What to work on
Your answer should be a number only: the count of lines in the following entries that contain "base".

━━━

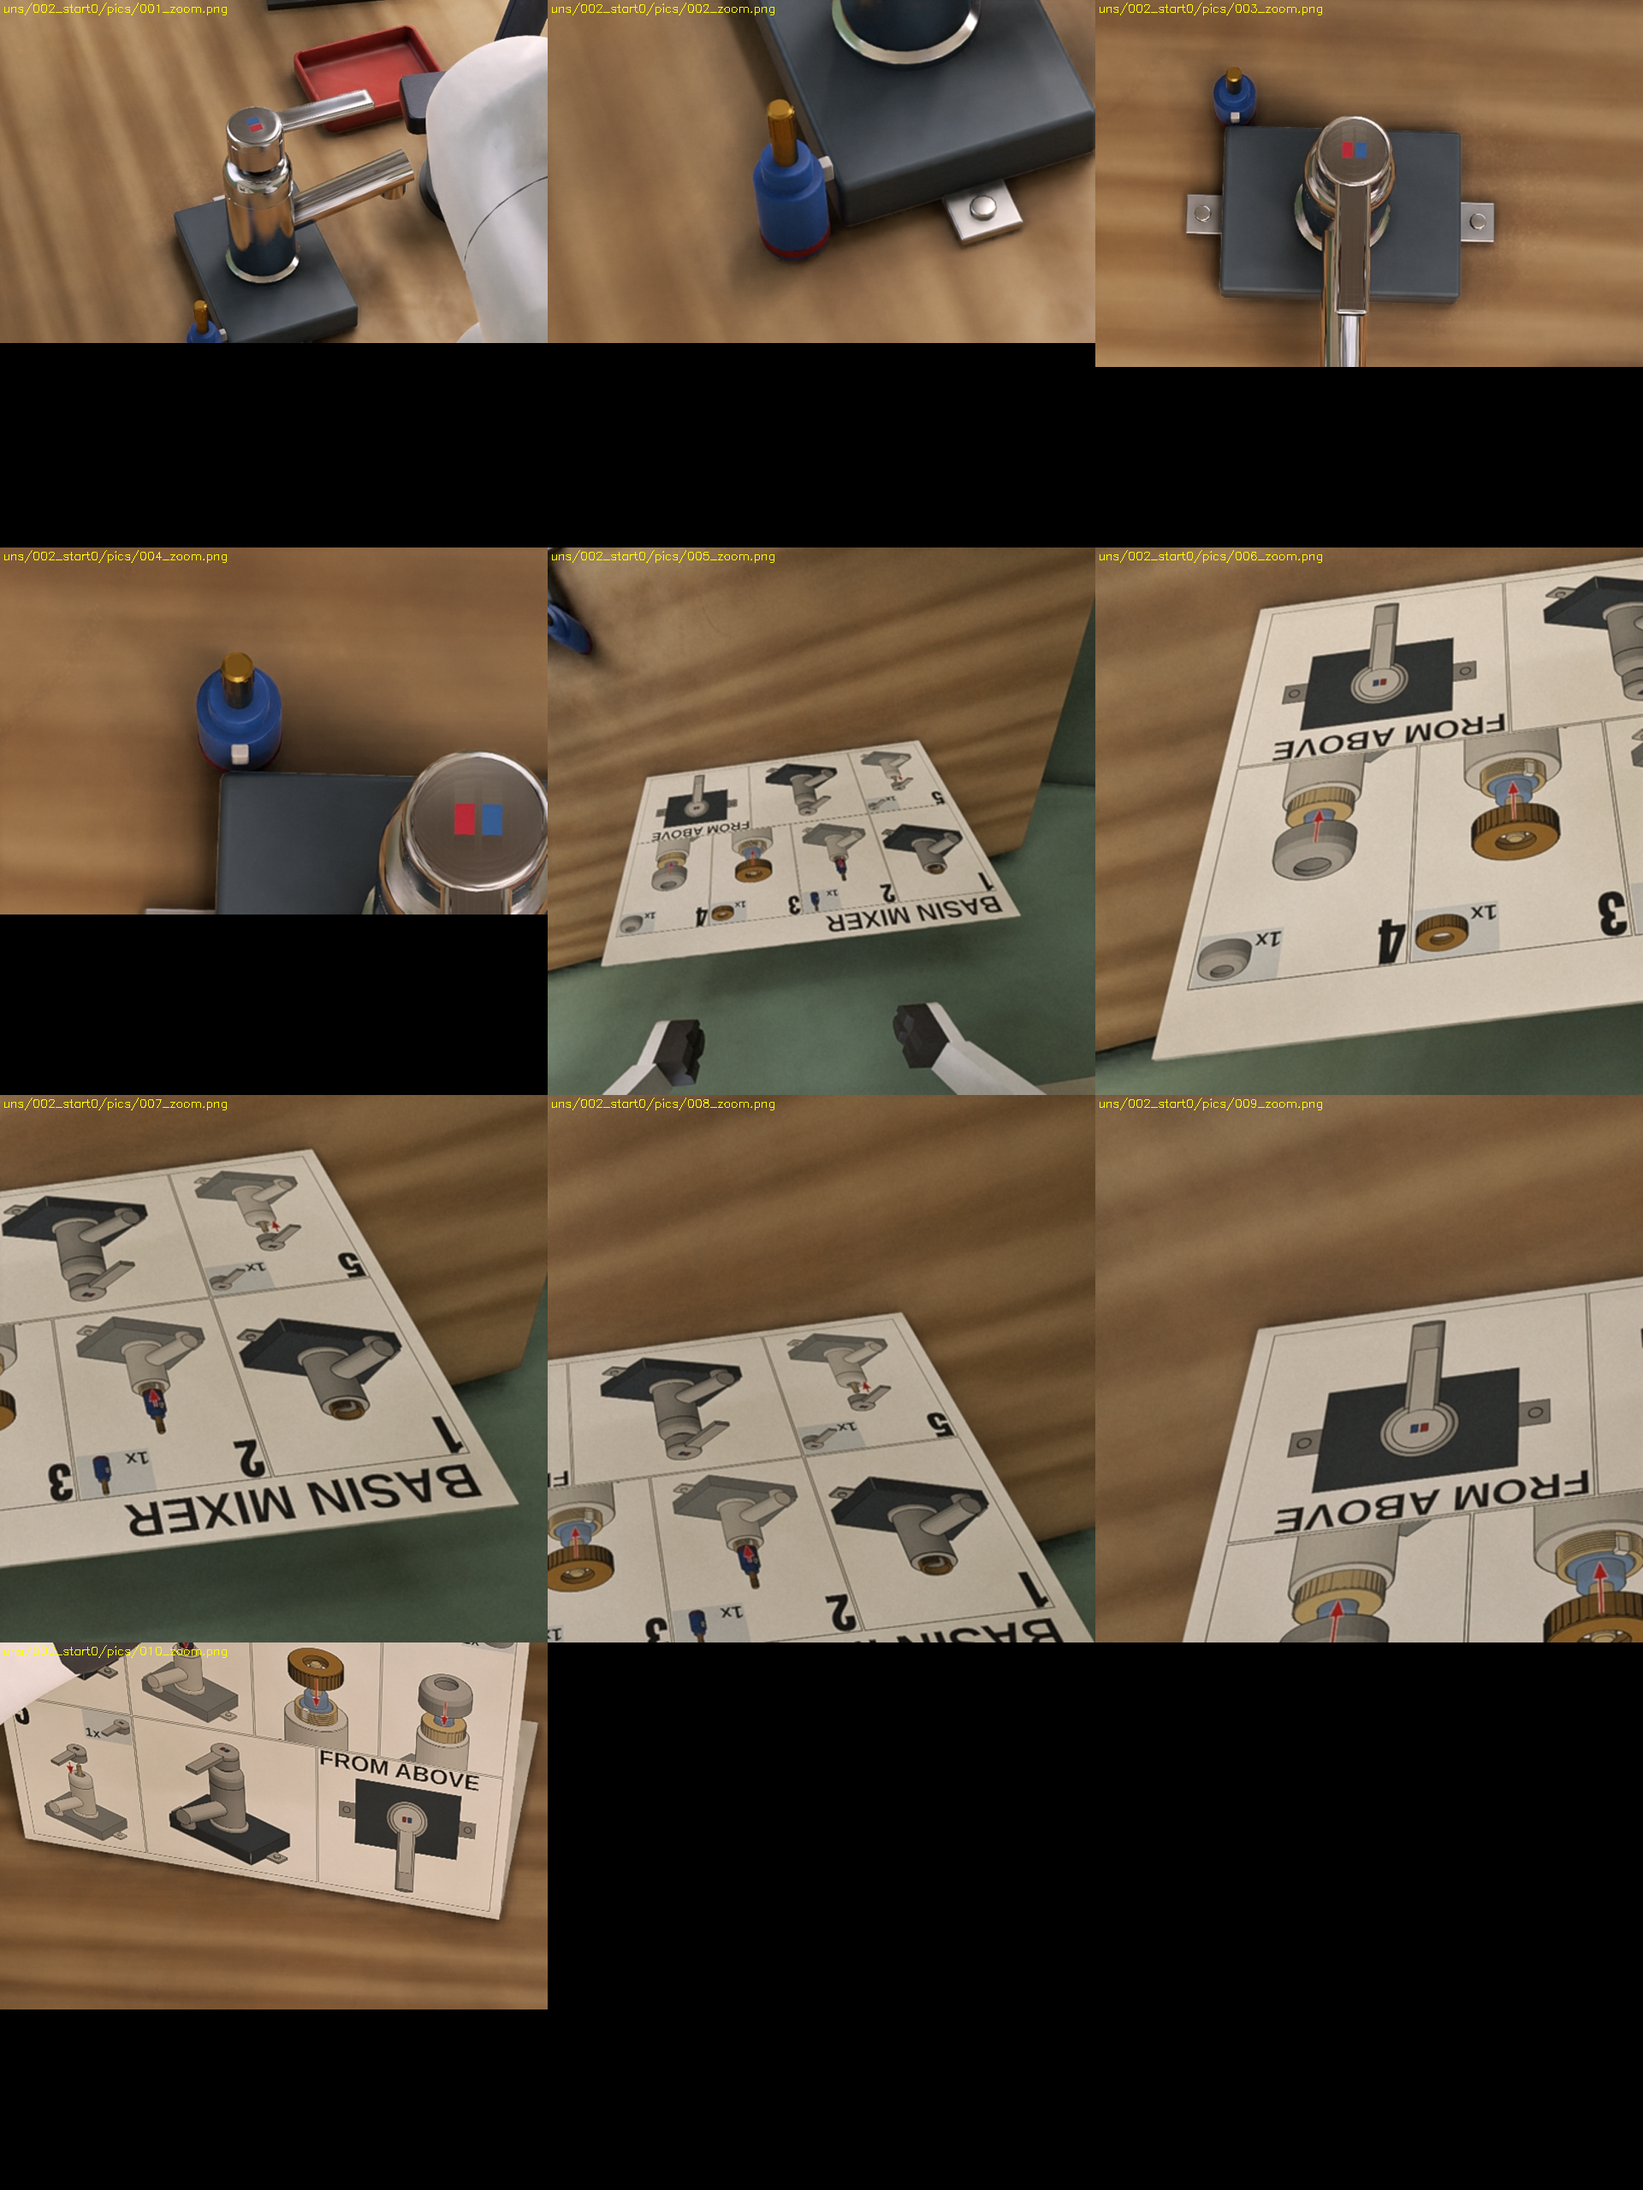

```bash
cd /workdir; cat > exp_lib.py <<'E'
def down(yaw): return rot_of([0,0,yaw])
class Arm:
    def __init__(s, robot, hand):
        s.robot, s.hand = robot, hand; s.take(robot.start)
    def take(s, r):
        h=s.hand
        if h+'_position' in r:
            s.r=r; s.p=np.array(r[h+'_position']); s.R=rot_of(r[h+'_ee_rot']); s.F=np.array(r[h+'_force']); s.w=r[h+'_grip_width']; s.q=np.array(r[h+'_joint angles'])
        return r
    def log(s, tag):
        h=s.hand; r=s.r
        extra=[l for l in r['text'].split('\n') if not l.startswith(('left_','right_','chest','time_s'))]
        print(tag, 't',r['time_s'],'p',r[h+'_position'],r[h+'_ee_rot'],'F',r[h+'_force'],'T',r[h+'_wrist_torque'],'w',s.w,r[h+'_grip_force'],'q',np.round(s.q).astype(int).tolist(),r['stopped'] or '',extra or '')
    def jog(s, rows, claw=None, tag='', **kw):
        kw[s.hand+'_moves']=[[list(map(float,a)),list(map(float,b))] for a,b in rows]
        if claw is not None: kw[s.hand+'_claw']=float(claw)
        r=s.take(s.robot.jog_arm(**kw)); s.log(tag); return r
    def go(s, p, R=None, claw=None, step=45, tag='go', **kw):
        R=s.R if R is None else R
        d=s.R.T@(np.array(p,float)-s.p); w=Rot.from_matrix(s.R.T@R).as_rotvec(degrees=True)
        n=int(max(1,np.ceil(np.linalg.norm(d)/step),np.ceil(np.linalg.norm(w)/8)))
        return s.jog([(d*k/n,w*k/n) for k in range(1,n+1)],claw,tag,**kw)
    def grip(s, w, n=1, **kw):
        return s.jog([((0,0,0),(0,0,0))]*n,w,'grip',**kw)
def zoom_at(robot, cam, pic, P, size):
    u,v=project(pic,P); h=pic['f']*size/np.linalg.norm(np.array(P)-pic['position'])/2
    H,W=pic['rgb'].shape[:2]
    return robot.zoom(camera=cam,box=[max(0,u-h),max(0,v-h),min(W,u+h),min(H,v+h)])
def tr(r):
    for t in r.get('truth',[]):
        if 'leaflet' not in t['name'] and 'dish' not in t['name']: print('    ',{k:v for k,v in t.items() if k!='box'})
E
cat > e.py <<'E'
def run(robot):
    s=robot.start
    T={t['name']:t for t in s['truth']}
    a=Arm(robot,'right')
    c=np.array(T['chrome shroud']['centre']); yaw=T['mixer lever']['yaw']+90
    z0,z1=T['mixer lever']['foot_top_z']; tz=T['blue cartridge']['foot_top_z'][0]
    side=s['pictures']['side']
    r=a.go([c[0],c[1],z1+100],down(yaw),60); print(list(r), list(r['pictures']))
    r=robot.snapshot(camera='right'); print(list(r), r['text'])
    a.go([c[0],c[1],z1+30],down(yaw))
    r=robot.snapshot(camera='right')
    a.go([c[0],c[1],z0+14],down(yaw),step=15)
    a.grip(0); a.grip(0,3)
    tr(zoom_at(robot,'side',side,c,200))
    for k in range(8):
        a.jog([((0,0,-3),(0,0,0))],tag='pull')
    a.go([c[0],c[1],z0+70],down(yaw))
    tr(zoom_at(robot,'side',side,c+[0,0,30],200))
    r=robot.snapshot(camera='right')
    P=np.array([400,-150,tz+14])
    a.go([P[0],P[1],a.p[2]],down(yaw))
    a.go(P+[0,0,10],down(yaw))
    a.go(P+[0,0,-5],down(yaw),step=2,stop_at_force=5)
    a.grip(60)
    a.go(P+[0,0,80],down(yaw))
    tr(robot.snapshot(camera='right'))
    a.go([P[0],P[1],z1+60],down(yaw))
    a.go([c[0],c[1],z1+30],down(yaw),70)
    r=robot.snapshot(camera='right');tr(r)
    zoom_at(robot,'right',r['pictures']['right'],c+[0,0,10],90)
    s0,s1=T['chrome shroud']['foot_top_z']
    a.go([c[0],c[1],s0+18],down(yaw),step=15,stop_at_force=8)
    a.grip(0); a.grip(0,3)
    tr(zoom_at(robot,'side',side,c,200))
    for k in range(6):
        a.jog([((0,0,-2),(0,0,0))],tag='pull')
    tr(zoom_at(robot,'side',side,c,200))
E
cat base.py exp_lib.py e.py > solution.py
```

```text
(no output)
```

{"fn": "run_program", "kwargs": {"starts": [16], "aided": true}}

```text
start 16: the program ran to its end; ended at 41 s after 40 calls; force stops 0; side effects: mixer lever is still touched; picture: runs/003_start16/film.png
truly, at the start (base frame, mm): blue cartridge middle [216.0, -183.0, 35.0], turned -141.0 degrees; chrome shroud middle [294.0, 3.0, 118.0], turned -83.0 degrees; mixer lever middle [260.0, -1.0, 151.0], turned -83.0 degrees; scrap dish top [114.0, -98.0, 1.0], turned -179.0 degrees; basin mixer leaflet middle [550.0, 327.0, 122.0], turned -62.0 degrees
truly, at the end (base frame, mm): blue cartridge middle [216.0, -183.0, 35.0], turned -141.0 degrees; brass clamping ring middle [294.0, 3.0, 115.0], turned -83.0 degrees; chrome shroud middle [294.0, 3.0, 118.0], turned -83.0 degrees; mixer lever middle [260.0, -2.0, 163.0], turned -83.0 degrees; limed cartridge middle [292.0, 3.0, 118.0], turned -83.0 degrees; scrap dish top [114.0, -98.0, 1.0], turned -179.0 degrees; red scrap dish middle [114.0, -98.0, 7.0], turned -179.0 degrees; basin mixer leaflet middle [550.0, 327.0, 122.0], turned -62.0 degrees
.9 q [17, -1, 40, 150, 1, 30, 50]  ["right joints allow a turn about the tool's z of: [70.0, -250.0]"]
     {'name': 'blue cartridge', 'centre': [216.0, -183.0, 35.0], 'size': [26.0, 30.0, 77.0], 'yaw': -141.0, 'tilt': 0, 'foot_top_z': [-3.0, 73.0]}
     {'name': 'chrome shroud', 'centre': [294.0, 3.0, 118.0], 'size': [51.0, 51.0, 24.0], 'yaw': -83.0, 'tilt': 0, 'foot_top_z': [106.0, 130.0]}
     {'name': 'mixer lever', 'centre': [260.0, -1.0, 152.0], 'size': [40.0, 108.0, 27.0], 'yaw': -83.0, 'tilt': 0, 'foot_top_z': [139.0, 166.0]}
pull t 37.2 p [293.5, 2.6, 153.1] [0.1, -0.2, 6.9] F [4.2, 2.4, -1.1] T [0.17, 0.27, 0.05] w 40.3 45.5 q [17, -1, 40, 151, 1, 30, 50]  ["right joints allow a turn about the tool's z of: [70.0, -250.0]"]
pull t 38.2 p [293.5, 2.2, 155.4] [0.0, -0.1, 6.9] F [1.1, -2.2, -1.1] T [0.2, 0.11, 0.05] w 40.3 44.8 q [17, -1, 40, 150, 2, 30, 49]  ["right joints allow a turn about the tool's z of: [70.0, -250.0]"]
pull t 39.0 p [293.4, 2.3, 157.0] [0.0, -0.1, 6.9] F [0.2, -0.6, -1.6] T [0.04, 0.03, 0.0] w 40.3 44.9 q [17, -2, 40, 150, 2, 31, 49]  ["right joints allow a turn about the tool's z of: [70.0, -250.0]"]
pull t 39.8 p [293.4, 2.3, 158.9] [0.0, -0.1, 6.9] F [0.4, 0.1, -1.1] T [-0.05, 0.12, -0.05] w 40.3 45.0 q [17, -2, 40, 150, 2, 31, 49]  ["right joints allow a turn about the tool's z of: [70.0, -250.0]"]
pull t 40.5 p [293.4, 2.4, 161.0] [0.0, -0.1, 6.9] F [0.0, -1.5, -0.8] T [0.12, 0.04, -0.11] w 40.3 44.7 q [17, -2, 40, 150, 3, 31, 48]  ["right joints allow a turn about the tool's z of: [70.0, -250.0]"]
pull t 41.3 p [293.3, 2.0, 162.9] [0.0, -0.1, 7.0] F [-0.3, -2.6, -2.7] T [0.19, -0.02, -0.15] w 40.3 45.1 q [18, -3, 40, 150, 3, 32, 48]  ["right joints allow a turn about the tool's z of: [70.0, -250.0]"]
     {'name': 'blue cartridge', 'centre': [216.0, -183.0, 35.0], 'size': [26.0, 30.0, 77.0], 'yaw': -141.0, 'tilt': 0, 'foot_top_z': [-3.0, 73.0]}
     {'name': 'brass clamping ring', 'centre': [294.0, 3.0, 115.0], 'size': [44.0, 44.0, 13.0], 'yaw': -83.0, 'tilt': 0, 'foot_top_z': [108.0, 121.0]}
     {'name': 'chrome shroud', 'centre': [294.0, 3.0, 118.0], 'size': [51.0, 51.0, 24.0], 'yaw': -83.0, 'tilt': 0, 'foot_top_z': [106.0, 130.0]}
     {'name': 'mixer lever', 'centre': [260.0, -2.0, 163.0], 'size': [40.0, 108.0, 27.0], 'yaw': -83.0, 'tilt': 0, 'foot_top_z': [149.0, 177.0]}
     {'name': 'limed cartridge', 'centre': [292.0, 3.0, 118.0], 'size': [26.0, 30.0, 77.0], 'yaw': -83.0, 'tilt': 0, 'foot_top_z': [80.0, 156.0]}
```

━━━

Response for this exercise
3